Variables	All (N = 179)	Before matching			After matching
		Uniportal (N = 122)	Multiportal (N = 57)	p Value	Uniportal (N = 56)	Multiportal (N = 56)	p Value
Age (years)a	59.3 ± 3.3	60.6 ± 12.7	56.7 ± 14.4	0.067	56.4 ± 14.1	56.5 ± 14.5	0.974
Male gendera	83 (46.4)	57 (46.7)	26 (45.6)	>0.999	24 (42.9)	25 (44.6)	>0.999
Surgical indication				0.081			0.249
Primary lung cancer	112 (62.5)	83 (74.1)	29 (50.9)		36 (64.3)	28 (50.0)
Metastasis	13 (7.3)	7 (5.7)	6 (10.5)		6 (10.7)	6 (10.7)
Benign disease	54 (30.2)	32 (26.2)	22 (38.6)		14 (25.0)	22 (39.3)
Pulmonary function
FEV1 (L)	2.30 ± 0.71	2.38 ± 0.74	0.309		2.37 ± 0.84	2.38 ± 0.75	0.947
FEV1%a	97.0 ± 16.3	96.8 ± 16.7	0.812		94.5 ± 17.7	97.6 ± 15.7	0.315
CCIa				0.962			0.763
0	82 (45.8)	56 (45.9)	26 (45.5)		25 (44.6)	26 (46.4)
1–2	63 (35.2)	42 (34.4)	21 (36.8)		18 (32.1)	21 (37.5)
3–4	22 (12.3)	16 (13.1)	6 (10.5)		6 (10.8)	5 (8.9)
≥5	12 (6.7)	8 (6.6)	4 (7.0)		7 (12.5)	4 (7.2)
BMIa	23.9 ± 3.5	23.7 ± 3.4	24.3 ± 3.5	0.237	24.0 ± 2.8	24.1 ± 3.0	0.893

aVariables used for estimating propensity score.

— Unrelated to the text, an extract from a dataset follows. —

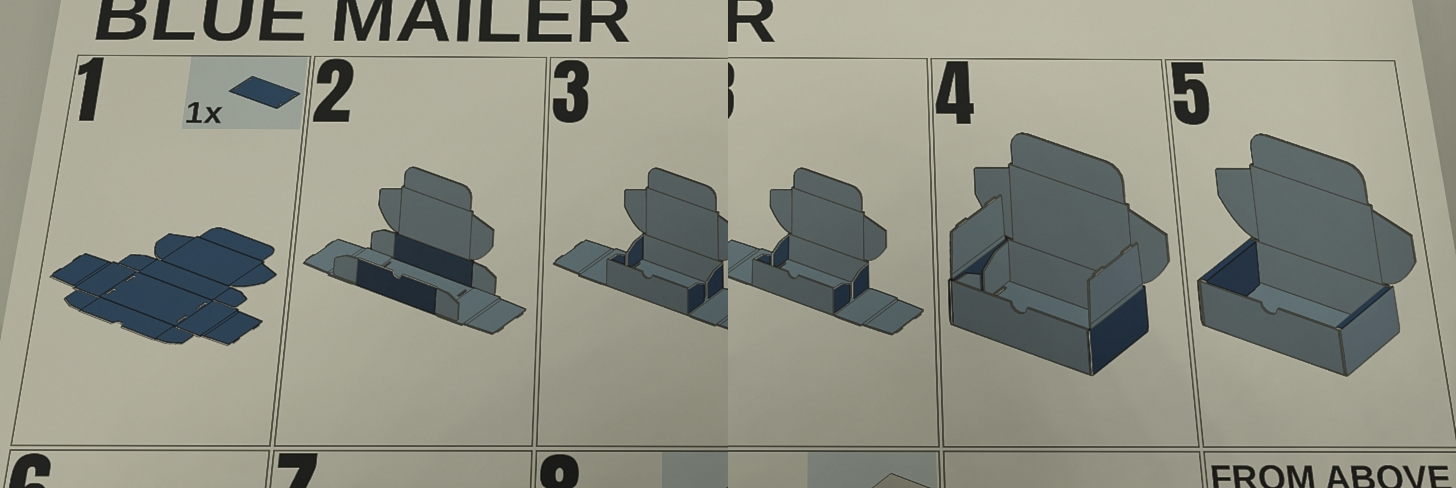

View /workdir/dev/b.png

BMI: body mass index; CCI: Charlson comorbidity index; FEV1: forced expiratory volume in 1 second; VATS: video-assisted thoracoscopic surgery

Table 2

The location of resected complex segments

	Uniportal		Multiportal
	Right	Left	Right	Left
RUL/LUL
RS1/LS1+2a+b	23	9	11	1
RS1a	2
RS2/LS1+2c	18	3	21	2
S3	2	1	3	1
RS1+S2/LS1+2	6	11	2	3
S1+S2a	3
LS1+2a+b +S3		1
RS1a+S2			2
RS1a+S2a	5
RS2+S3a	1
RS2b	1
RS2b+S3a	2
LS1+2c +S4+S5		1
S3+S4+S5			1
LS1+2+S3+S6		1
RML
S4	2		1
S5	1		1
RLL/LLL
S6+S9+S10			1
S6a+b	2
S6c		1
RS8	1
S9	2
S10	3			1
RS7+S8 or LS7+8	5	2	1	1
RS8b			1
LS7+8a				1
LS7+8+S9		1
LS7+8a+S9+S10		1
RS8+S9	3
S9+S10	5	3	1	1
Total	87	35	46	11

LLL: left lower lobe; LS: left lung segment; LUL: left upper lobe; RLL, right lower lobe; RML: right middle lobe; RS: right-lung segment; RUL: right upper lobe; S: segment

Table 3

Perioperative outcome of uniportal and multiportal VATS complicated segmentectomy

Variables	All (N = 179)	Uniportal (N = 122)	Multiportal (N = 57)	p Value	Uniportal (N = 56)	Multiportal (N = 56)	p Value
Operation time (min)	180 ± 68.2	173 ± 53	195 ± 50	0.004*	175 ± 52	192 ± 46	0.057
Estimated blood loss (mL)	66 ± 101	61 ± 98	79 ± 109	0.204	71 ± 122	77 ± 109	0.373
Histologya				0.998
Adenocarcinoma	104 (92.8)	77 (92.8)	27 (93.1)
SqCC	4 (3.6)	3 (3.6)	1 (3.4)
Others	4 (3.6)	3 (3.6)	1 (3.4)
Pathologic stagea				0.716
0	22 (19.6)	18 (21.7)	4 (13.8)
IA	77 (68.8)	55 (66.3)	22 (75.9)
IB	10 (8.9)	7 (8.4)	3 (10.3)
IIIA	2 (1.8)	2 (2.4)	0
yIA	1 (0.9)	1 (1.2)	0
Tumor size (cm)a		1.36 ± 0.8	1.8 ± 1.5	0.033*
Numbers of dissected LNa
N2		14.8 ± 9.7	13.6 ± 8.8	0.734
N1		6.2 ± 5.1	7.0 ± 5.7	0.522
Intraoperative complication	6 (3.4)	5 (4.1)	1 (1.8)	0.666	4 (7.1)	1 (1.8)	0.364
Conversion	1 (0.9)	1 (0.8)	0	>0.999	0	0	–
Postoperative complication	11 (9.8)	5 (4.1)	6 (10.5)	0.095	2 (3.6)	6 (10.7)	0.271
Pleural drainage (day)	2.9 ± 2.1	2.5 ± 2.0	3.5 ± 2.2	<0.001*	2.5 ± 1.9	3.6 ± 2.2	<0.001*
Postoperative stay (day)	4.5 ± 3.5	4.2 ± 3.8	5.3 ± 2.6	<0.001*	4.5 ± 5.2	5.2 ± 2.6	0.001*

aOnly primary lung cancer cases were analyzed.

*Significant difference.

LN: lymph node; SqCC: squamous cell carcinoma; VATS:video-assisted thoracoscopic surgery.